When discussing the condition of the right in politics, it’s important not to be parochial. Looking internationally, there’s no sign at all that the right is in retreat. It won new terms spectacularly in Australia and in Spain, it’s in office in Italy, it came within a hair’s breath of regaining power in Germany, despite a sleaze scandal that makes Britain’s Tories look whiter than white. In America, a relatively inarticulate candidate, George W. Bush, won the presidency for the right after two terms by a popular president, and at a time when the economy was doing well; and before anyone mentions hanging chads on the Florida ballot cards, that called the result into question, remember that the Democrat candidate Al Gore couldn’t hold his home state of Tennessee. Last week the Republicans won in the mid-term elections to the Senate and the House, even though the economy is at a standstill, and their campaign included some old-fashioned rightwing messages about patriotism and lower taxes.
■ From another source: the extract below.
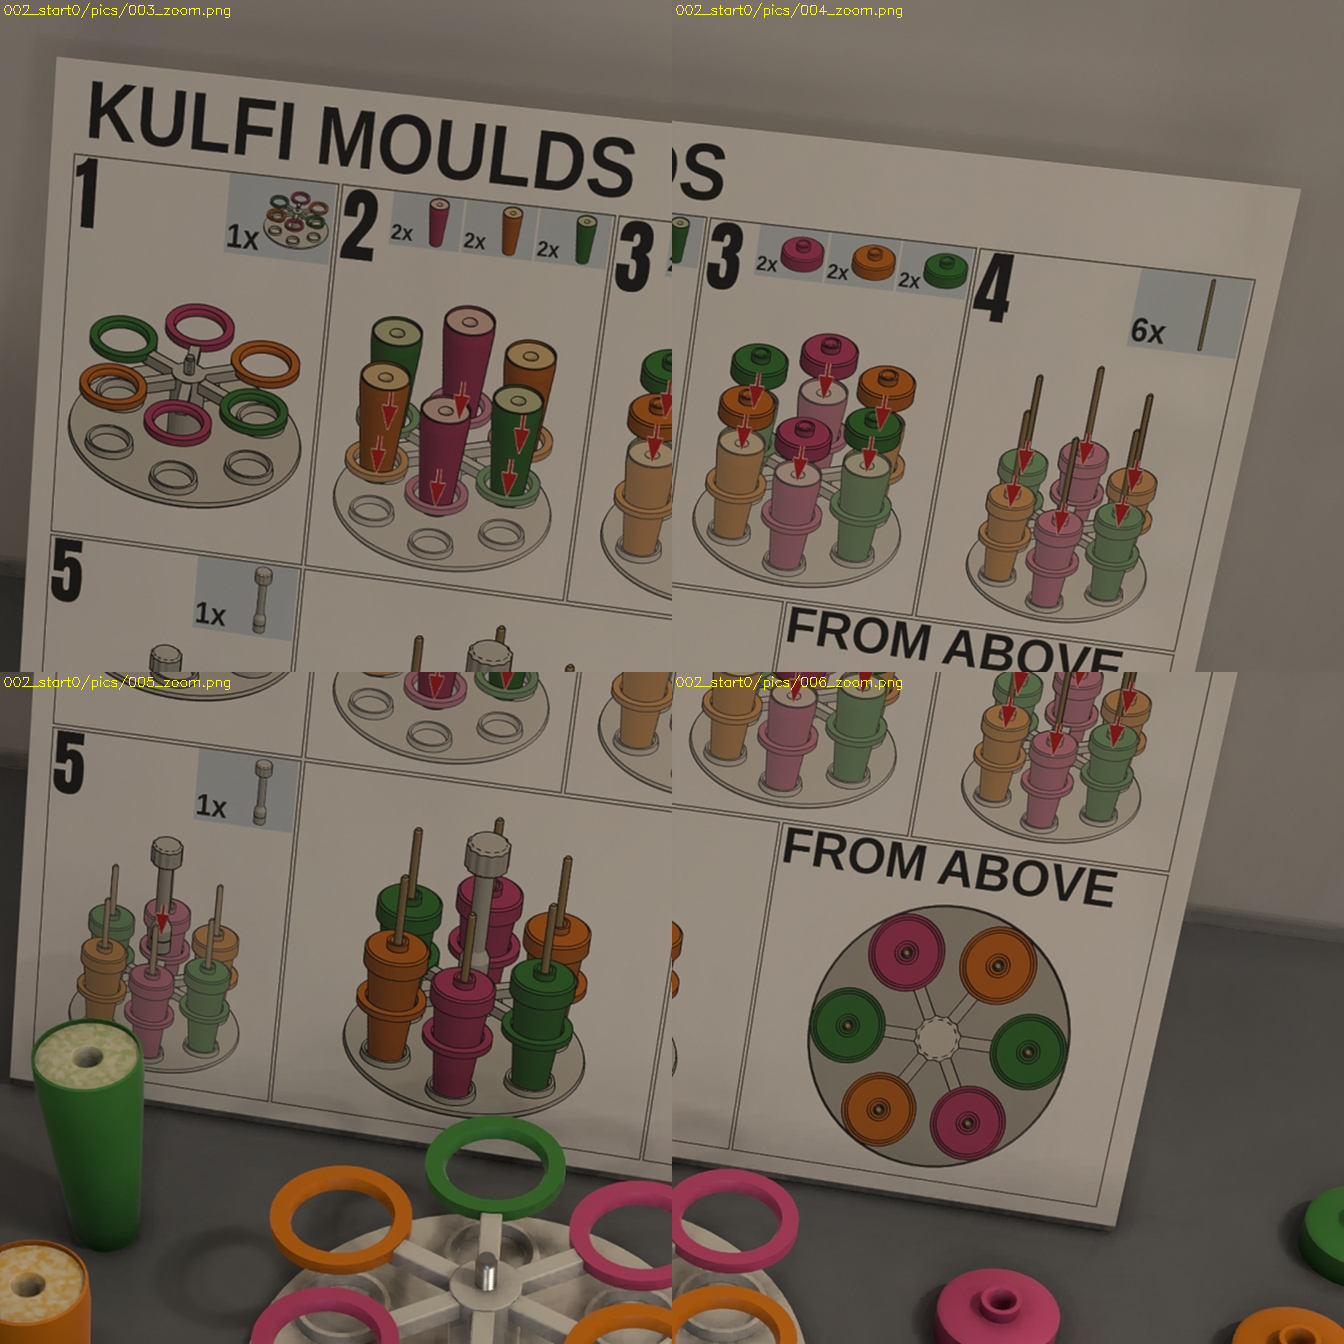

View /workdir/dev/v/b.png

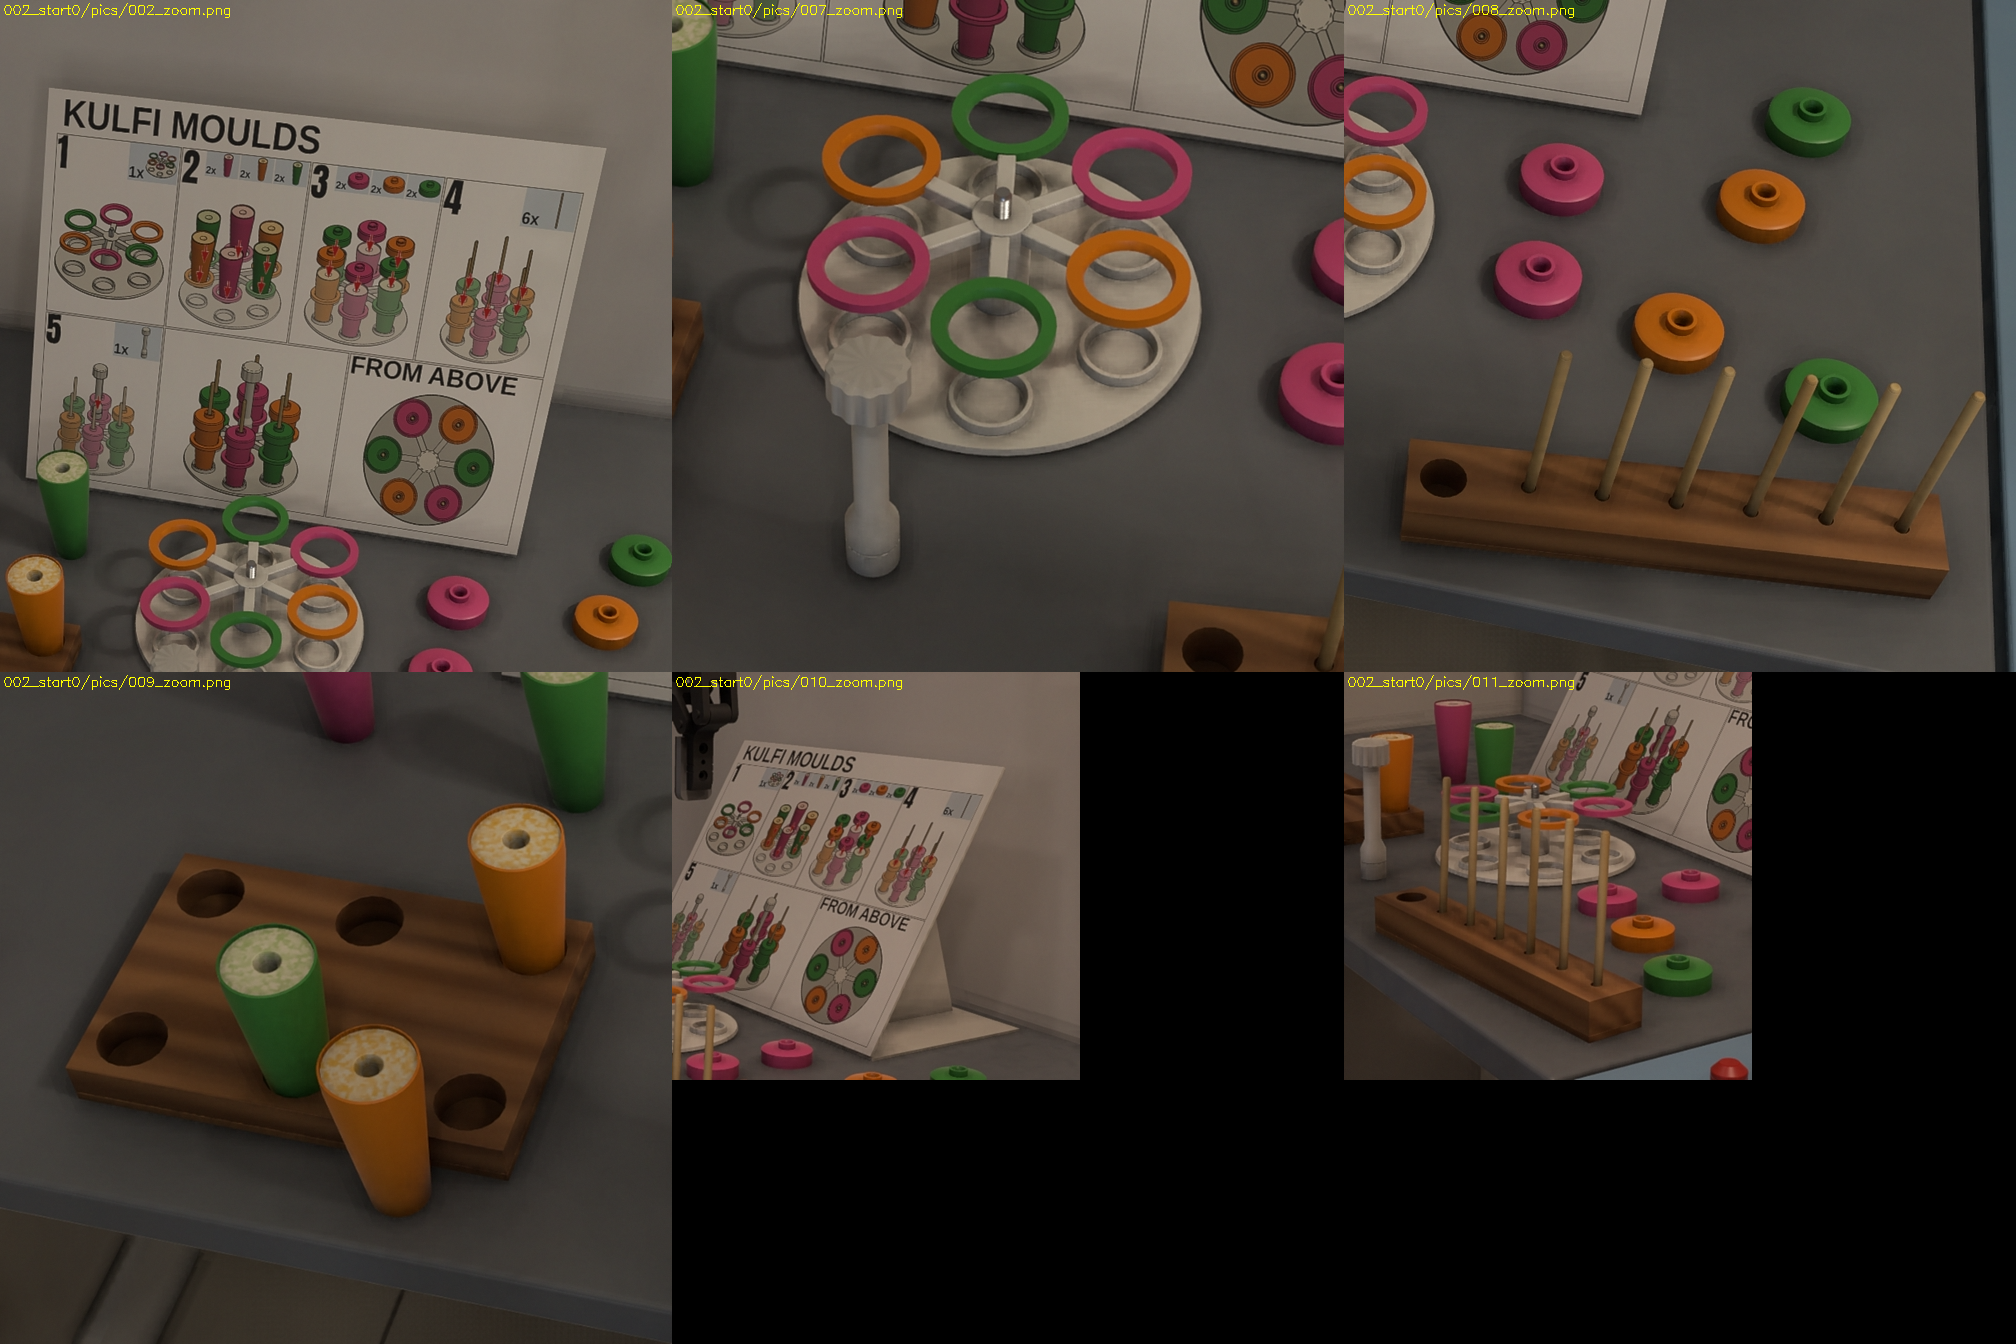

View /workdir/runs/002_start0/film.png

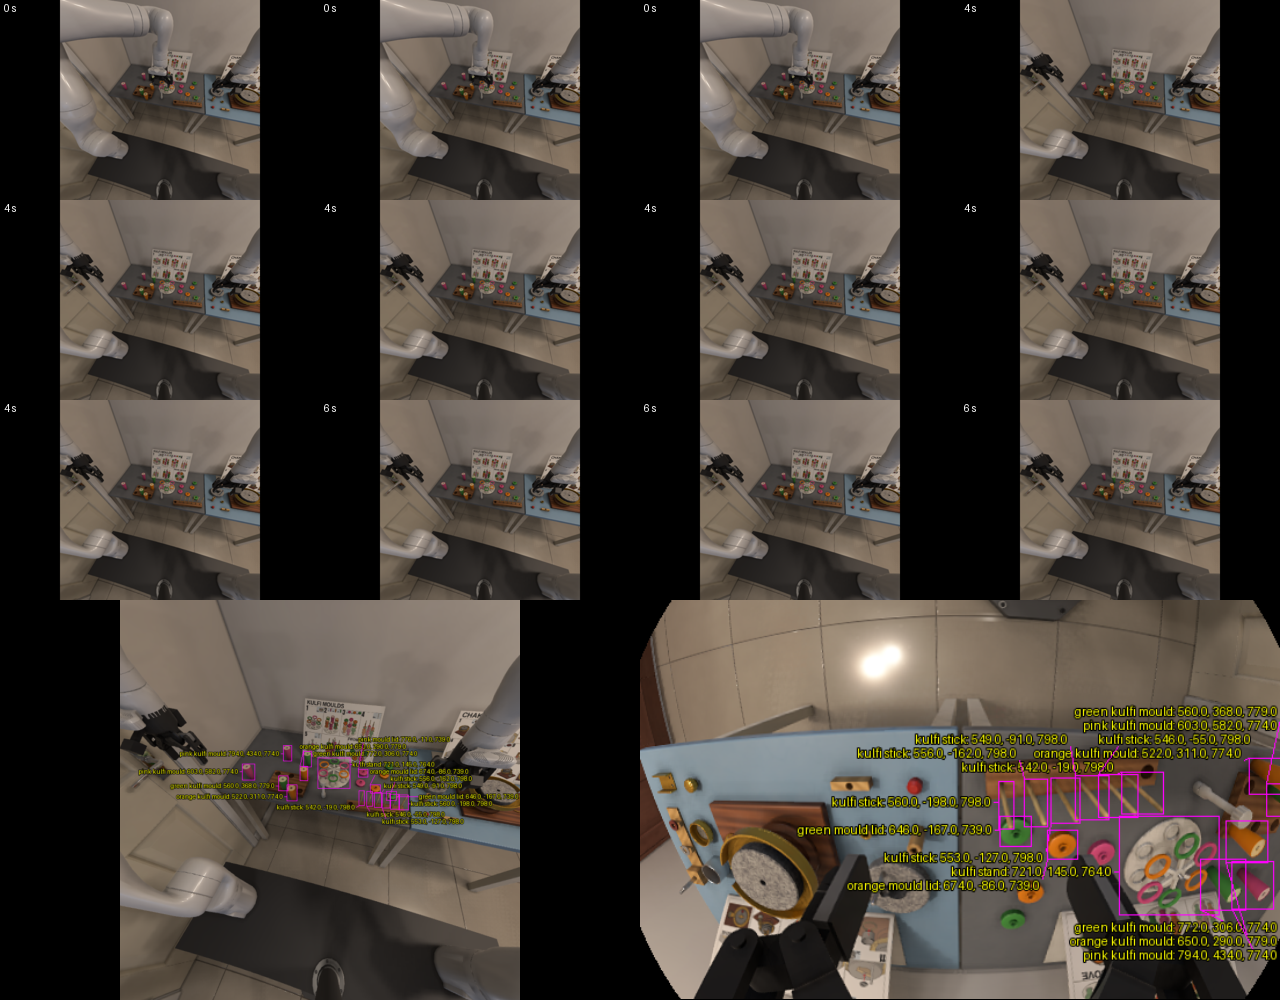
Then again, the right is not really out of favour in Britain either. The Project, the BBC’s drama about the Labour Party broadcast on Sunday and Monday last, reminded us that this government delivered us Tory spending limits during its first two years in office, and introduced tuition fees, cuts in one-parent benefit and invalidity benefit, the privatisation of prisons and air traffic control, the emasculation of its own Freedom of Information Bill, and the restriction of trial by jury. Watch out during this Parliament for more private finance, freewheeling foundation hospitals, top-up fees at top-flight universities and illiberal reforms of the criminal justice system.

The problem for the Conservatives is not so much that right wing policies have been discredited or out of fashion. The problem is more that the Party appears to be divided, and people think that a party that cannot run itself cannot run the country. The Party carries many negative connotations to do with its recent and not-so-recent past. The party is unclear what it stands for.

It’s not a failure of the Party’s ideas, nor should the Party go on a wild goose chase for the Big Idea. This is not a period in politics where there are likely to be big ideas. Labour itself was elected without a big idea. This is a period when people don’t feel very passionate about much. There is widespread apathy. Partly that’s because many of the demons that people wrestled with in the past – the privileges of the trades unions, the threat from the Soviet Union, Britain’s steady relative economic decline – have been put to bed in one way or another. For as long as people do not have a sense of political engagement with big problems, it is difficult for politicians to come up with big solutions.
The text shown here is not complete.